Smoke alarms should not be installed in the following locations:

  • Near heating or air-conditioning supply and return vents.
  • Near kitchen appliances.
  • Near windows, ceiling fans or bathrooms equipped with a shower or tub.
  • Within unfinished attics or garages, or in other spaces where temperatures can rise or fall beyond the limits set by the manufacturer
  • In dead-air spots, such as the top of a peaked roof or a ceiling-to-wall corner.

Power and Interconnection

Power for the smoke alarms may be hard-wired directly into the building’s electrical system, or it may come from a battery. Hard-wired smoke detectors are more reliable because the power source cannot be easily removed or drained, although they will not function in a power outage. Battery-operated units often fail because the battery can be easily removed, dislodged or drained, although these units can be installed almost anywhere. If possible, homeowners should install smoke alarms that are hard-wired with a battery backup, especially during a renovation or remodelling project.

Smoke alarms may also be interconnected so that if one becomes triggered, they all sound in unison. Interconnected smoke alarms are typically connected with a wire, but new technology allows them to be interconnected wirelessly. The National Fire Protection Agency requires that smoke alarms be AFCI-protected.

Recommendations and Tips

  • Consider replacing your ionizing smoke alarms with photoelectric smoke alarms.
  • Parents should stage periodic night-time fire drills to assess whether their children will awaken from the alarm and respond appropriately.
  • Never disable a smoke alarm.
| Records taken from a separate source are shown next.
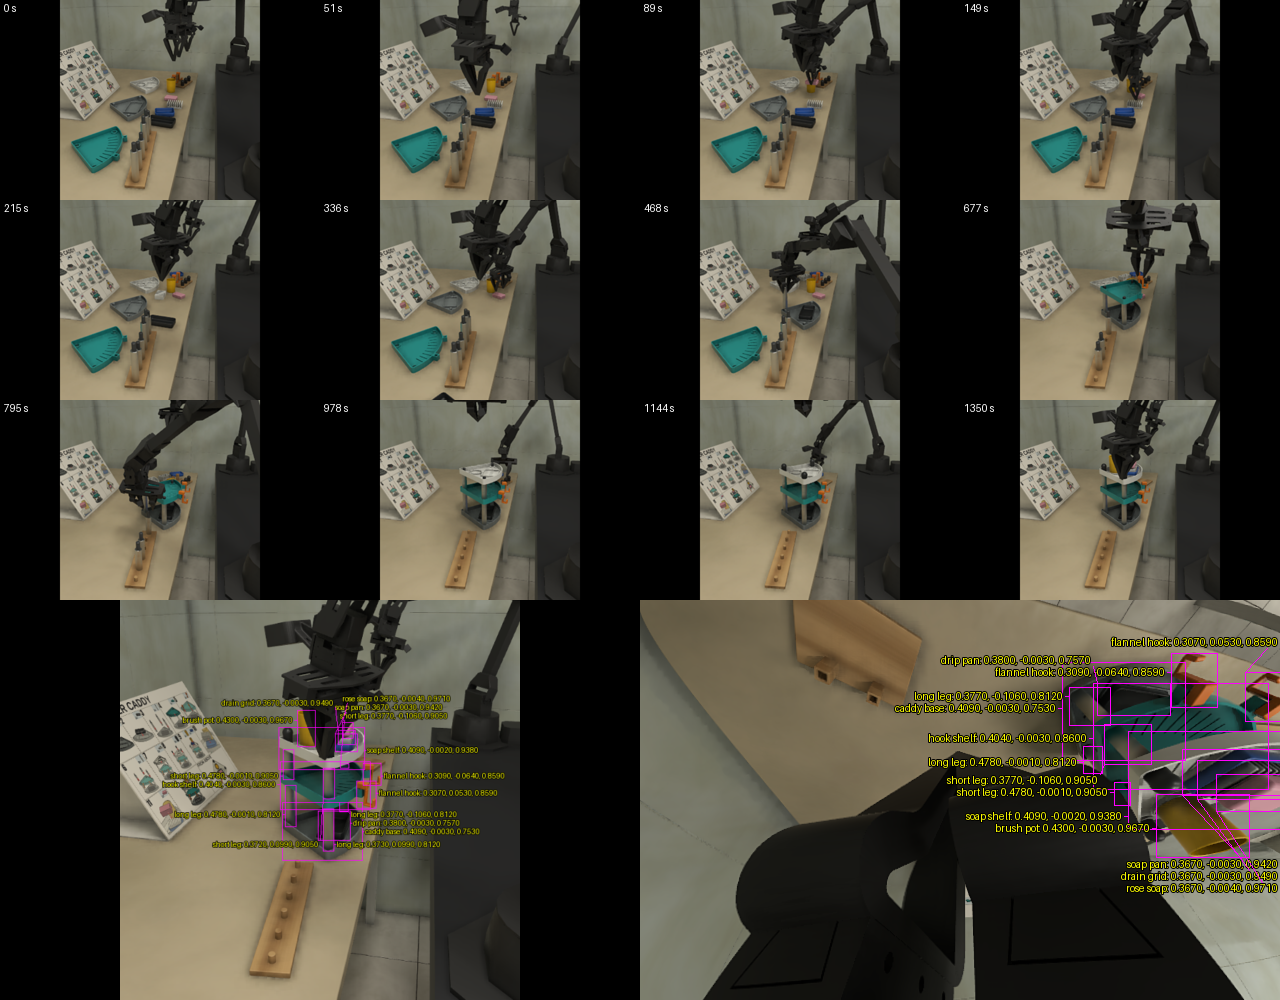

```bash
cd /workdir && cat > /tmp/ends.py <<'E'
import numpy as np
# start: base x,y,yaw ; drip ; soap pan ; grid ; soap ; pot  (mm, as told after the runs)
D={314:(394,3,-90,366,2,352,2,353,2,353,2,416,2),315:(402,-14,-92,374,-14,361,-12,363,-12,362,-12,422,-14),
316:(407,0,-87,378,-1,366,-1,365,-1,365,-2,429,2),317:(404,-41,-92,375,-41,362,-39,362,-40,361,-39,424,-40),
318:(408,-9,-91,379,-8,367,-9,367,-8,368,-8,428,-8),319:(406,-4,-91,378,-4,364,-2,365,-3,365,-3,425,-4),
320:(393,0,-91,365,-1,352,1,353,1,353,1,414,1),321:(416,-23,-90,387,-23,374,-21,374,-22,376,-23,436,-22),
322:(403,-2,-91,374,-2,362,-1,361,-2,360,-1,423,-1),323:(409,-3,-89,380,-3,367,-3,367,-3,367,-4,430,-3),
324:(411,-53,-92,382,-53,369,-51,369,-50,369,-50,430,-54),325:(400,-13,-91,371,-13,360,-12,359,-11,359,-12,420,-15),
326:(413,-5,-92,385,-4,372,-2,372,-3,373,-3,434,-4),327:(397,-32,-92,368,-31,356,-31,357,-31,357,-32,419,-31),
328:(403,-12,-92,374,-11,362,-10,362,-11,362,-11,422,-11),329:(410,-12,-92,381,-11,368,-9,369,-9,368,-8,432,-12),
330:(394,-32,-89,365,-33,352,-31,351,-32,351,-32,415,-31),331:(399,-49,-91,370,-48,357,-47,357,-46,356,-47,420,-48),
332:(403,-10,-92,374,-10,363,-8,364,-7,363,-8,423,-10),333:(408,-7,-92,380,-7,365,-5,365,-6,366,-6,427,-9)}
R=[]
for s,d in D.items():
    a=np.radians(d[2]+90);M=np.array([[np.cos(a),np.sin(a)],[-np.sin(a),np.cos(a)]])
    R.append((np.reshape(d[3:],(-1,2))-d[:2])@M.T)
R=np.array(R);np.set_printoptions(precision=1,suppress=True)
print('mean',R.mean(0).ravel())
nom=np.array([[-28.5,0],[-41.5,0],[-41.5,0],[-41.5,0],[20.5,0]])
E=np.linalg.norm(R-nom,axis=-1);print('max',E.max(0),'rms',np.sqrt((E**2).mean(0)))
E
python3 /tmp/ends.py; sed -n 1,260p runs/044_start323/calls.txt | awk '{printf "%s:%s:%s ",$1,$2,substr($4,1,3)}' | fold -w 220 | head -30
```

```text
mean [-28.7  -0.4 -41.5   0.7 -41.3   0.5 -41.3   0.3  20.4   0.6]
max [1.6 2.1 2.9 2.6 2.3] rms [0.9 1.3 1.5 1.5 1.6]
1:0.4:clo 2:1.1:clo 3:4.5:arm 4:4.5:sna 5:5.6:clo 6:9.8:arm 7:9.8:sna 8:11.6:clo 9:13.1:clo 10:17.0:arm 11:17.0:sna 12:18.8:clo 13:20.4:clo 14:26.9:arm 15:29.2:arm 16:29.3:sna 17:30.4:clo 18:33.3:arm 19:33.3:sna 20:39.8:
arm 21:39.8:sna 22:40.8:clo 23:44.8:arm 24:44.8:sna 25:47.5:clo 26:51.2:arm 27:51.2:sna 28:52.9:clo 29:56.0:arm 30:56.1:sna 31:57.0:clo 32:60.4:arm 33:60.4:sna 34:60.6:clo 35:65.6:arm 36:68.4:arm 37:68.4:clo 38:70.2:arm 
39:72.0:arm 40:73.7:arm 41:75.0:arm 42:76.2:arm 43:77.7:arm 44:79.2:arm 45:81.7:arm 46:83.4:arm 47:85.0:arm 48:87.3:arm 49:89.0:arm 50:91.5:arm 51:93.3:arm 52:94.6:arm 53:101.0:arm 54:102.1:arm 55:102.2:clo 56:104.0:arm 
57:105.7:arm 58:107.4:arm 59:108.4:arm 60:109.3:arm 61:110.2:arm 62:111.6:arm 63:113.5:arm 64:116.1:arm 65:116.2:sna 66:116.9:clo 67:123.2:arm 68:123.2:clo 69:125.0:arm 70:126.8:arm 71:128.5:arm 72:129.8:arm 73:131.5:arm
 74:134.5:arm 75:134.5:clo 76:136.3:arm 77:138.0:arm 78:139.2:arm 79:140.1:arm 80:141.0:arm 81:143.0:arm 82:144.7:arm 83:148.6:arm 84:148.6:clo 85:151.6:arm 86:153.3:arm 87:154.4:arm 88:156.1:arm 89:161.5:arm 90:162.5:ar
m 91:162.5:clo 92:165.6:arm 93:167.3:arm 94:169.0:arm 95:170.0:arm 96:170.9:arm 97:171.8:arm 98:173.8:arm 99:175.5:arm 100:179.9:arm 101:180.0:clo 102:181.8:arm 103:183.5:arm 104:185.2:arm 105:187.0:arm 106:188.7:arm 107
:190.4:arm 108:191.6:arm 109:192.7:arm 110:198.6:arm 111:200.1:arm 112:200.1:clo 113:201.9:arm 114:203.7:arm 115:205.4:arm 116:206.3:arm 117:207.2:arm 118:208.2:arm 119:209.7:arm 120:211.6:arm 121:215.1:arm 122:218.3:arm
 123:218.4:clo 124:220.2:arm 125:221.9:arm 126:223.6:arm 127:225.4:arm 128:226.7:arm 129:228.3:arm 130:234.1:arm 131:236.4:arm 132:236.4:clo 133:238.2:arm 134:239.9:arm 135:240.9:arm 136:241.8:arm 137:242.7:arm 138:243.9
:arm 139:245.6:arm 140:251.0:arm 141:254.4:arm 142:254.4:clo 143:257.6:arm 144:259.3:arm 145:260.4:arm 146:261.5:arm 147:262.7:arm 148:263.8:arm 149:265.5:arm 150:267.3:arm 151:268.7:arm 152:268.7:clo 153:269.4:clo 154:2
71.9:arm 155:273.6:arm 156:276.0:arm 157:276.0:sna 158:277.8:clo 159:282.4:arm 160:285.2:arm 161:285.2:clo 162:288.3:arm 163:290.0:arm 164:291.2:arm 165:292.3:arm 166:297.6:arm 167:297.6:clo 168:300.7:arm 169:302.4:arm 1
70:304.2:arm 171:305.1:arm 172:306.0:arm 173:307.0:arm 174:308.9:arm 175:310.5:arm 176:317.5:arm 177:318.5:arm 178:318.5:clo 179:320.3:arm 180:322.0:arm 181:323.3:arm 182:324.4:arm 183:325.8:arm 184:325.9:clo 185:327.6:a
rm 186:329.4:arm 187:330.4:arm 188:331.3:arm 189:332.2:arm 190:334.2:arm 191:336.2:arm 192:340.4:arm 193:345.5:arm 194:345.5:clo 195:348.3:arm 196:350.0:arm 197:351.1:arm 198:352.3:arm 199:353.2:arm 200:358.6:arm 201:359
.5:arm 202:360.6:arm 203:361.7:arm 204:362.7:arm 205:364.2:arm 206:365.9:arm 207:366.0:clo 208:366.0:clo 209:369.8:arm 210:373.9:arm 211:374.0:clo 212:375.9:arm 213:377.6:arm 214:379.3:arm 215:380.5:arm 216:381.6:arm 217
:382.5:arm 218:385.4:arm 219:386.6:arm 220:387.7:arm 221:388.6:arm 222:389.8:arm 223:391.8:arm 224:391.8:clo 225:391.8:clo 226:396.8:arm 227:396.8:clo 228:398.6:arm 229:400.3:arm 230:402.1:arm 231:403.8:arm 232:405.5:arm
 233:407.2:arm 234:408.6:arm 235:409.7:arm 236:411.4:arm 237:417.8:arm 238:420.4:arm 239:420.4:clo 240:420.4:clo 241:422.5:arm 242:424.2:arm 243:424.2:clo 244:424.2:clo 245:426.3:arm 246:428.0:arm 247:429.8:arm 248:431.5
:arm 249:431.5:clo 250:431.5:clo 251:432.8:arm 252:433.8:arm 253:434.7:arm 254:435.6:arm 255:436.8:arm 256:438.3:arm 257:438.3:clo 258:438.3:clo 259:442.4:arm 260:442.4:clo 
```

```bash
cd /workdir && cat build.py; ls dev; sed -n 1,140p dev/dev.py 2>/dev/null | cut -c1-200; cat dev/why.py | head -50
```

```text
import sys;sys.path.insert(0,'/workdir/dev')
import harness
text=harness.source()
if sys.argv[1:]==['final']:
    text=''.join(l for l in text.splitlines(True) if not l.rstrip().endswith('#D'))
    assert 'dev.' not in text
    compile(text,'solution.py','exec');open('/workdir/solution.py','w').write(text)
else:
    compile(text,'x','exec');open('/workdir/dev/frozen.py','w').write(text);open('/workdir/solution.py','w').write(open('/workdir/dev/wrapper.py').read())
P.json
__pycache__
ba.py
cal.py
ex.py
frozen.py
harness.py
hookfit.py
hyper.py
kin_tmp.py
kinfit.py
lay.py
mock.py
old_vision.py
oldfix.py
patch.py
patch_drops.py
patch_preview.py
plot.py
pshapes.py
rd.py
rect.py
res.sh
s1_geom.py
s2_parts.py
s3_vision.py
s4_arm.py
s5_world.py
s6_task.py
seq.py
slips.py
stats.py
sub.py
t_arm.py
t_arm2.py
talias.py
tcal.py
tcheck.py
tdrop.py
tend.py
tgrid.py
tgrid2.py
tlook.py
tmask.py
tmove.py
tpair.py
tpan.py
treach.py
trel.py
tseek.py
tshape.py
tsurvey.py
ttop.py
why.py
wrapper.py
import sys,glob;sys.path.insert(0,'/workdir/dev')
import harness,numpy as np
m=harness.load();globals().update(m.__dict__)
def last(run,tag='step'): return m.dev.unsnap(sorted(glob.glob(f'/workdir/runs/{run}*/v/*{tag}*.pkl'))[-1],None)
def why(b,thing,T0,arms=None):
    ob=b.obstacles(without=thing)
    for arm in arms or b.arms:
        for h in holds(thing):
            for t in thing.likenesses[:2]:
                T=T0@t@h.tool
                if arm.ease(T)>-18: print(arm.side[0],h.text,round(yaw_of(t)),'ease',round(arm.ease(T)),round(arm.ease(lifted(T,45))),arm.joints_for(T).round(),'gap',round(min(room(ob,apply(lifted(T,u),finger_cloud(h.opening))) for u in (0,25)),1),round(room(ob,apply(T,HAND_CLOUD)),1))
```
Use the alarm’s silencing feature to stop nuisance or false alarms triggered by cooking smoke or fireplaces.
  • Test smoke alarms monthly, and replace their batteries at least twice per year. Change the batteries when you change your clocks for Daylight Saving Time.  Most models emit a chirping noise when the batteries are low to alert the homeowner that they need replacement.
  • Smoke alarms should be replaced when they fail to respond to testing, or every 10 years, whichever is sooner. The radioactive element in ionization smoke alarms will decay beyond usability within 10 years.
  • Smoke alarms should be replaced if they become damaged or wet, are accidentally painted over, are exposed to fire or grease, or are triggered without apparent cause.